Changing consumer behaviors for the entertainment industry

Last year World Championship finals of the online game League of Legends were broadcasted live in 19 languages. The grand finals were watched by 27 million people globally when played at the Seoul World Cup Stadium were 45.000 spectators joined the event live. As a comparison the U.S. 2014 NBA-championship topped with 18 million viewers.

Every month 67 million amateur gamers log in from somewhere in the world to entertain themselves by playing League of Legends, with over 7.5 million playing at the same time during each day’s peak hour. League of Legends is a five player per team online computer game where each player has different choices of characters. Each character grows with experience and rank and the team tactics can be described as a three-dimensional chess game.

This year’s October 2015 World Championships games was even bigger than last year. Played at arenas in European cities such as Berlin, Brussels, London and Paris, teams participated from Asia, Europe, South America and the US while fans around the globe watched the games online.

Riot Games, the West L.A. maker of League of Legends is one of several niche content providing companies in a growing industry catching the attention by investors and more traditional media and entertainment companies. Online gaming has gone from an annoying and anti-social teenager activity to become an acceptable sport and entertainment activity were the professionals not only practice gaming for hours but also workout and run to stay on top.

MTG, Modern Times Group, is a trend-savvy global entertainment brand originated from television and today spanning over 100 countries. Averaging more than 10% sales growth per year the last 10 years MTG has acknowledged that the once so popular television has rapidly lost audience to other forms of entertainment (video on demand, social media, gaming and others).

According to a recent Wall Street Journal study, 50-64 years old people spend roughly the same amount of hours watching traditional television in 2015 as in 2010. But for the majority of the rest of the population this is no longer the case. People that are 35-49 years spend 10% less hours in front of the television than 5 years ago while people that are 25-34 years spend 23% less hours in front of the television. For people that are 18-24 years television has lost one third of hours spent in 2015 compared to 2010. The rate of viewing of television is expected to decrease further.

As a step to broaden content beyond a souring television business MTG in July 2015 announced the $85 million acquisition of a majority stake in Turtle Entertainment, the world’s largest e-sport arranger pioneering large-scale stadium events similar to Riots League of Legend game. Turtle Entertaiment had more than 260 million unique online viewers in 2015 and add broadcast content, production knowhow and event experience to MTG’s bet on the future of entertainment beyond television.

In November 2015 MTG announced the $30 million add on acquisition of DreamHack, a leading e-sport arranger in Scandinavia that runs both local and global e-sport leagues, tournaments and championships. The company’s seven live events in 2014 attracted a live on-site audience of 105,000 people, while fans have watched 34 million hours of DreamHack content online.

MTG has found a mix of new forms of entertainment businesses to fill the gap from a declining demand for traditional forms of supply-decided television (-programs).
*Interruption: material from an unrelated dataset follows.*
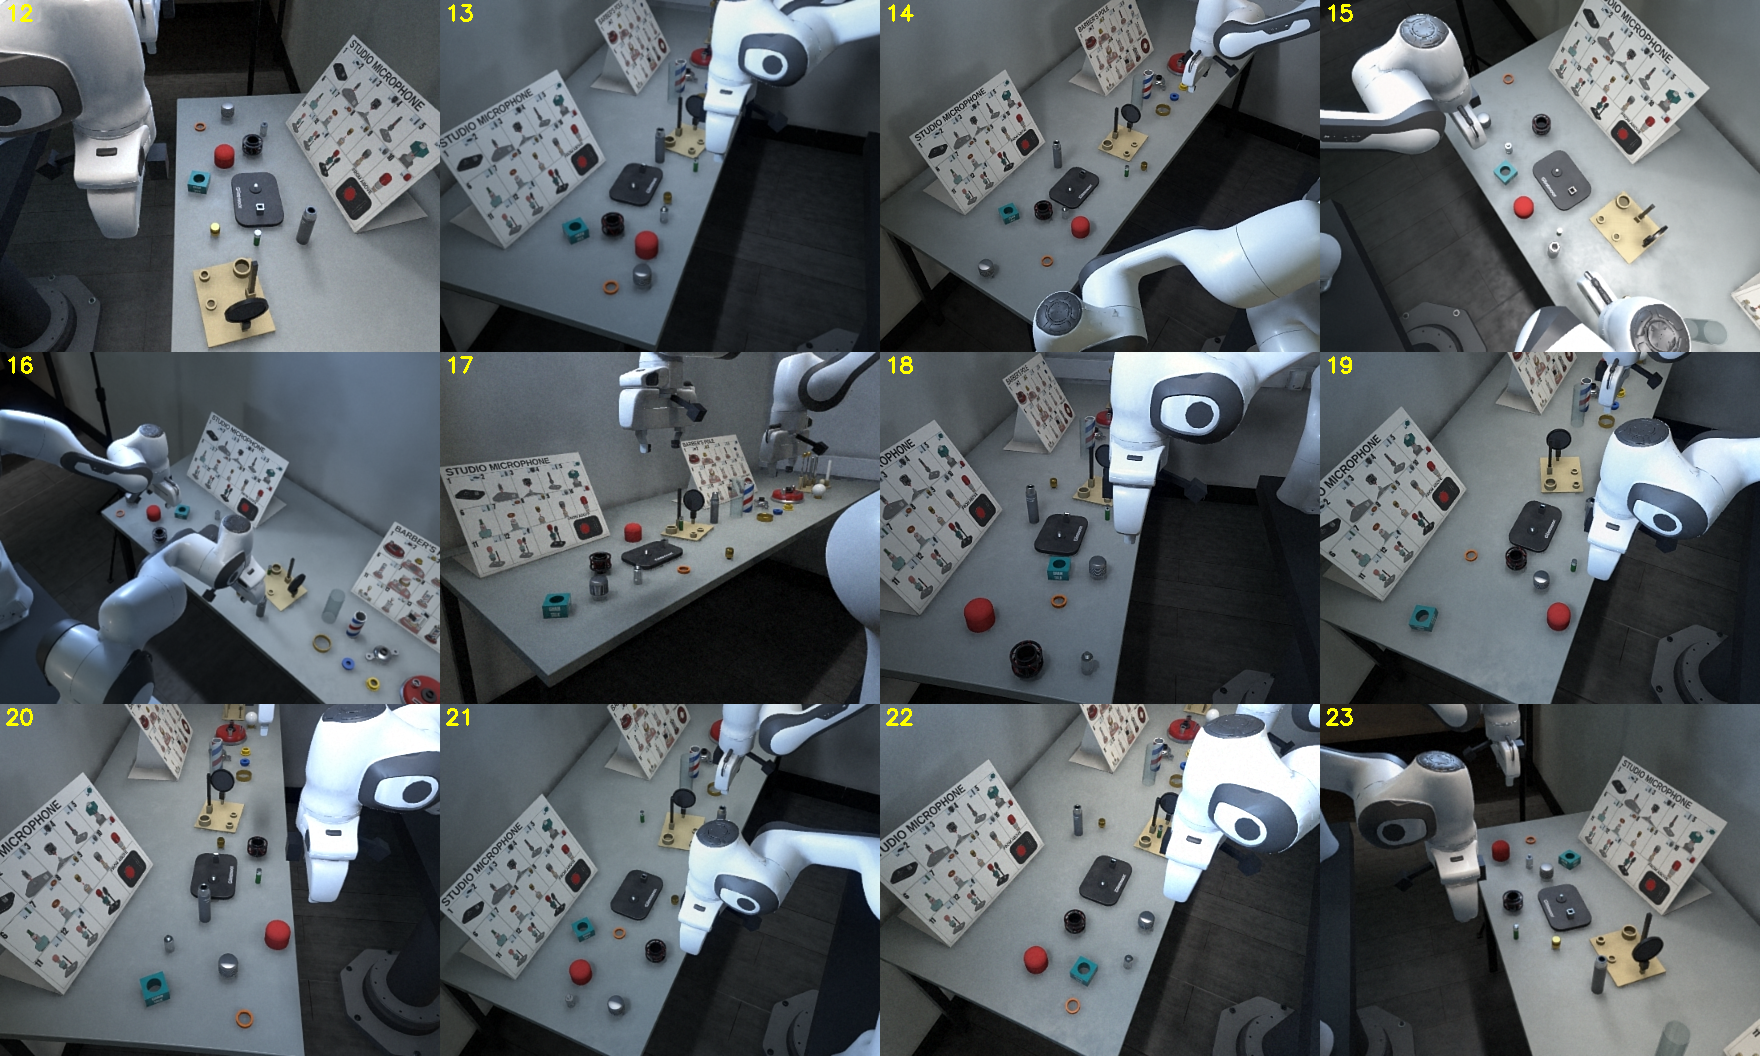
A related industry also suffering from new customer behaviors is newspaper and books with printed media losing ground to various forms of online content. Swedish media family Bonnier’s new CEO Tomas Franzen acknowledged in a December 2015 interview in Swedish daily paper Dagens Industri that while printed media currently remain a profitable business, not least printed books, those revenues are not growing and Bonnier needs to explore other entertainment and media revenues. Tomas Franzen also points out that content providing are businesses and brands separate from the technical infrastructure behind the content providers, overtime effecting business models. A standpoint similar to what telecommunication carriers experienced in the late 1990’s and early 2000 when the industry refocused on infrastructure, albeit fiber over copper, having tried to explore in-house the massively competitive content production business following the industry’s deregulation.

Internet has simplified content production and distribution across industries. The number of production entities is today absolutely massive counting everyone from the next-door neighbor, or in-house teenager, to small and large specialized content producers world-wide. To consumers this has been good news and the choice of entertainment is today cross country-borders with each of billions of consumers, not with a few national and local senior television broadcast directors deciding next month television programs.

Other industries like banking and medicine will follow similar painful change agendas as the entertainment industry, the telecom industry, the retail industry and other industries before them. Increased consumer know-how power, increased diversity of supply and new infrastructure techniques massively changing the business models and cost of delivery is already leading the way into an exciting future.